Two hours a day, Jeff Davis works at staying alive. He inhales a succession of medications, runs on a treadmill and sometimes performs breathing exercises that produce gurgly, crackling sounds.
It's tedious work, crammed into a life that includes a full-time job as a machinist and leisure time with his wife and two young children in the horse country north of Westminster. But it has paid dividends: A generation ago, few people with cystic fibrosis lived past their teens - and Davis is 35.
If there's a miracle in this story, it's that Davis is fairly typical, having soldiered through childhood with a closet full of medications and parents who spent untold hours thumping his torso to keep his lungs clear.
"They told my parents that if I lived to be a teenager, that would be about it," Davis said during a recent visit to Johns Hopkins Hospital's adult cystic fibrosis clinic, established a decade ago. "The fact they even have an adult clinic is pretty amazing."
Affecting 30,000 people in the United States alone, cystic fibrosis is an inherited disease that causes the body to produce thick, sticky mucus that can clog the lungs and damage the pancreas, interfering with the body's ability to absorb nutrients. As a result, victims are prone to dangerous respiratory infections and struggle to gain weight.

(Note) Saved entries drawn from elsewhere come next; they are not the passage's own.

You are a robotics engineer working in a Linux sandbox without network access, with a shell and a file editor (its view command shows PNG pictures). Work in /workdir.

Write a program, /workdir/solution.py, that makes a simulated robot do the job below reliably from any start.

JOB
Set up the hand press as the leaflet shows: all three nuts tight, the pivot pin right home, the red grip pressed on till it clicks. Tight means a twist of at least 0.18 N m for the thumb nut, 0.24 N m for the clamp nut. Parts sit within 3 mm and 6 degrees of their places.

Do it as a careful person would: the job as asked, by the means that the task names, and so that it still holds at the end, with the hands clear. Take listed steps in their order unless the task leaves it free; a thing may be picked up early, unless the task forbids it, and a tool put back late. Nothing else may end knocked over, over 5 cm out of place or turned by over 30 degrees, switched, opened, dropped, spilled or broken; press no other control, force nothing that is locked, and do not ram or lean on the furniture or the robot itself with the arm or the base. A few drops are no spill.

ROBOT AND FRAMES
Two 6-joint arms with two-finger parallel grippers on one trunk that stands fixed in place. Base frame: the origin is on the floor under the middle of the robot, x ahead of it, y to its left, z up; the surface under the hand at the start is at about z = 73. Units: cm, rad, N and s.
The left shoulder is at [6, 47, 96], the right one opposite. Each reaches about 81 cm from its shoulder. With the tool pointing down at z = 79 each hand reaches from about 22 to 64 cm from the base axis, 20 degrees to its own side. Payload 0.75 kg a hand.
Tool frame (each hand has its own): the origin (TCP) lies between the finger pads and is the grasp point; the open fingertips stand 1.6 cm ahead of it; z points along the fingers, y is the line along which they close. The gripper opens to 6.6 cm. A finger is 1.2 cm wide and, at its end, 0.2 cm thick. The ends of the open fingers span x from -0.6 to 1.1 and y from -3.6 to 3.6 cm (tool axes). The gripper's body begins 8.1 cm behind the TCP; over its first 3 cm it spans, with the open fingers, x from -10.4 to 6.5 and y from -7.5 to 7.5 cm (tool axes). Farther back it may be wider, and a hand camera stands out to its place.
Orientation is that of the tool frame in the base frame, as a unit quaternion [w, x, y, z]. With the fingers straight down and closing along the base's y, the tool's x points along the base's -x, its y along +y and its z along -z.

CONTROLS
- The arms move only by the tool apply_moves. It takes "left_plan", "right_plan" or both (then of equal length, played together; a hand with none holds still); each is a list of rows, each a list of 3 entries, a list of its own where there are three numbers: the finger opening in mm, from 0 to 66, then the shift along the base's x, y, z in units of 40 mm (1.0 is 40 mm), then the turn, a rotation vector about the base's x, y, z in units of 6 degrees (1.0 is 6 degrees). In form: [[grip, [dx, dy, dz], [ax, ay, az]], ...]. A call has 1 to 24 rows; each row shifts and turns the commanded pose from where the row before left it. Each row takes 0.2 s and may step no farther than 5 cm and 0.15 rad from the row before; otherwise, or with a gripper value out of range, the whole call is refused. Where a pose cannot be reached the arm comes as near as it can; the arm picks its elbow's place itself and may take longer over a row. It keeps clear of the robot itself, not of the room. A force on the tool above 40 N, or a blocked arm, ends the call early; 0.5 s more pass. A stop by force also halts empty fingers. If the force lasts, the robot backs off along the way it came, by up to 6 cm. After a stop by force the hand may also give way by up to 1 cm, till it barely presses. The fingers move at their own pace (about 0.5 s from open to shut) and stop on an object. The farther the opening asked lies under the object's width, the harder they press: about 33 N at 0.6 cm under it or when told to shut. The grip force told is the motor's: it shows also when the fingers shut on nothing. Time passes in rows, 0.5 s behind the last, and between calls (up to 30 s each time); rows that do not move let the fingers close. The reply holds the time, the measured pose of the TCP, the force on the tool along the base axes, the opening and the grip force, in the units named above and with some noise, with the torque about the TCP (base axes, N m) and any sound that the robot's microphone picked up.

In the early 1960s, the median survival age was 10 years. Desperate parents watched frail children cough their way through life and eventually succumb to infections, even malnutrition.
But a steady progression of drugs, medical devices and improvements in disease management has made it possible for patients not only to survive longer, but also to attend college, have careers and raise families. By the early 1980s, median survival had risen to 21 years. Today, it is 37.
"We now expect children to live into adulthood and to be healthy as well," said Dr. Peter Mogaysal, director of the cystic fibrosis center at the Johns Hopkins Children's Center. "Several decades ago, most people with CF died in childhood, and it was the exception to have patients live to be an older adult."
To achieve that, patients face steep challenges - not just lung infections and the likelihood that they will someday die of the disease, but daily treatments that can sideline them from things they'd rather be doing.
"We're talking about the late teens, early 20s, a time when all of us are trying to get careers, find spouses and think about having a family," said Dr. Michael Boyle, who runs the adult clinic at Hopkins. "They're doing all those things - plus spending an hour or two maintaining their health."
Until the 1990s, there weren't enough adult survivors to justify a clinic of their own. Since the clinic's founding, the caseload has grown from 40 patients to 200.
"I went to medical school here, trained in adult medicine and saw one cystic fibrosis patient the whole time," said Boyle, a pulmonologist who graduated from Hopkins in 1990.
But a few years later, while subbing for a colleague at the pediatric clinic, Boyle noticed something odd: several young adults looking curiously out of place in a waiting room where youngsters sat on pint-sized chairs and played with toys.
In 1996, Boyle established one of the first adult cystic fibrosis clinics. Today, there are 96 in the U.S. accredited by the Cystic Fibrosis Foundation, which has funded virtually all the drug development that has led to survival gains.
Survival, though, is no easy task.
Patients can become resistant to the antibiotics that treat and prevent infections. They fight side effects that can include hearing loss and dizziness. They can lose lung function if they start skipping treatments. And a quarter develop diabetes and require insulin.
All these issues were evident one afternoon as Boyle and colleagues met to review patient histories before their appointments.
A man who had recently lost his brother to the disease worried about whether he was doing enough to stay healthy. A woman with a 2-year-old child had been coughing up blood.
A young man developed osteoporosis - the combined effect of medication, chronic inflammation and digestive problems. A college student had to connect herself to a feeding tube at night to keep her weight above 100 pounds.
Whatever their symptoms, patients suffer from a single underlying problem. By inheriting a mutant gene from each parent, they are saddled with a defective protein that sits on the surface of cells lining the lungs, airways and pancreas.
The protein is supposed to maintain a proper balance of salt and water, both inside and outside the cells. But instead, the salt concentrates in the cells, and the mucus lining the airways becomes thick and sticky - the bane of a patient's life.